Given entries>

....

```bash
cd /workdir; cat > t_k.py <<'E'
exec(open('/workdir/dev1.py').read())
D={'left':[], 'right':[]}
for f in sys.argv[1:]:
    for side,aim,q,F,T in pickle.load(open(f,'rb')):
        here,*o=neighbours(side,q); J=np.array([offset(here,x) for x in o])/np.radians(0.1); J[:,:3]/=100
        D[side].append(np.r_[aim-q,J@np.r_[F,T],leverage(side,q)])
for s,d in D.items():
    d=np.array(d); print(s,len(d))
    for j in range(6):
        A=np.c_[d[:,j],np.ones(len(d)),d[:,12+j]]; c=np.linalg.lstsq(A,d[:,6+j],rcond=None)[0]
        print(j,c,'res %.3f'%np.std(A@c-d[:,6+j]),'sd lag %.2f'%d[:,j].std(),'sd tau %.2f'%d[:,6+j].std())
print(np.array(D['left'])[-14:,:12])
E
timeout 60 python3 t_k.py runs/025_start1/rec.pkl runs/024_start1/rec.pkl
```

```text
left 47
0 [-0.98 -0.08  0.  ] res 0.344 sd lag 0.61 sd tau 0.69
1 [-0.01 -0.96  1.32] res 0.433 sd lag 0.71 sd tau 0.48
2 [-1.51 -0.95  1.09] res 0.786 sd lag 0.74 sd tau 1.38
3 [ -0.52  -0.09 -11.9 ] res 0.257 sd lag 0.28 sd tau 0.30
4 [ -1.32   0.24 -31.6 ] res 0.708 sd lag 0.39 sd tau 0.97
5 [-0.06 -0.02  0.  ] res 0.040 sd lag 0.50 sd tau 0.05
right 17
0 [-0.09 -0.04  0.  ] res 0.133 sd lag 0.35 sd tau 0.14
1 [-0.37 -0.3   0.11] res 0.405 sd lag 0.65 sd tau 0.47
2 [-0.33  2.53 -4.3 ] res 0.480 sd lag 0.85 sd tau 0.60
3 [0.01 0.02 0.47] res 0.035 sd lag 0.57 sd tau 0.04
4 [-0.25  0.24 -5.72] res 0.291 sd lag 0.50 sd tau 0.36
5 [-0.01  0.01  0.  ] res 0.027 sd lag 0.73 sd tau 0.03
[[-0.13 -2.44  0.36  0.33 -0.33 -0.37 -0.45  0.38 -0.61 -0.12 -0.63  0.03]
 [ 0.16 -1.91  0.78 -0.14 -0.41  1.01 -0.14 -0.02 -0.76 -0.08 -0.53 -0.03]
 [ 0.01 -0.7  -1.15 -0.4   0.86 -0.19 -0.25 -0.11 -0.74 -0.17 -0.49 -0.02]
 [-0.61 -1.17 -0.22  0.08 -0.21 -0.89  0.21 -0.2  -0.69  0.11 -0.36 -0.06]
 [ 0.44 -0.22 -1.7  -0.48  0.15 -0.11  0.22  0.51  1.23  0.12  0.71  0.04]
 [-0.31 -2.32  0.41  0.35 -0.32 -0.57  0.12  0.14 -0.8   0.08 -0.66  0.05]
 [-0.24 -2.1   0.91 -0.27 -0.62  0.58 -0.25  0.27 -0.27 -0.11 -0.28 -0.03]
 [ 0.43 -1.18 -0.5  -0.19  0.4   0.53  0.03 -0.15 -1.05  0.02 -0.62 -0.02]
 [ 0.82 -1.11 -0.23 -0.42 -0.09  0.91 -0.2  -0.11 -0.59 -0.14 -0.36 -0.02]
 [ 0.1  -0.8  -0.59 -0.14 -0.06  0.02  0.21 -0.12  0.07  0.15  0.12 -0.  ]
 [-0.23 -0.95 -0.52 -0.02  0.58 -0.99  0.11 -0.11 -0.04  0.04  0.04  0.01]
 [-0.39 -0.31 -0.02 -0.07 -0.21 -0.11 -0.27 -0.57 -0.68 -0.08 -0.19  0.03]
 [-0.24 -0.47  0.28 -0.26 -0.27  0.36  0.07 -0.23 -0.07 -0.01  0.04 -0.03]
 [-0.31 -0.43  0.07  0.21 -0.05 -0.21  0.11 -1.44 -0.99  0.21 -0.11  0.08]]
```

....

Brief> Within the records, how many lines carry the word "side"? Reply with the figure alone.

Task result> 3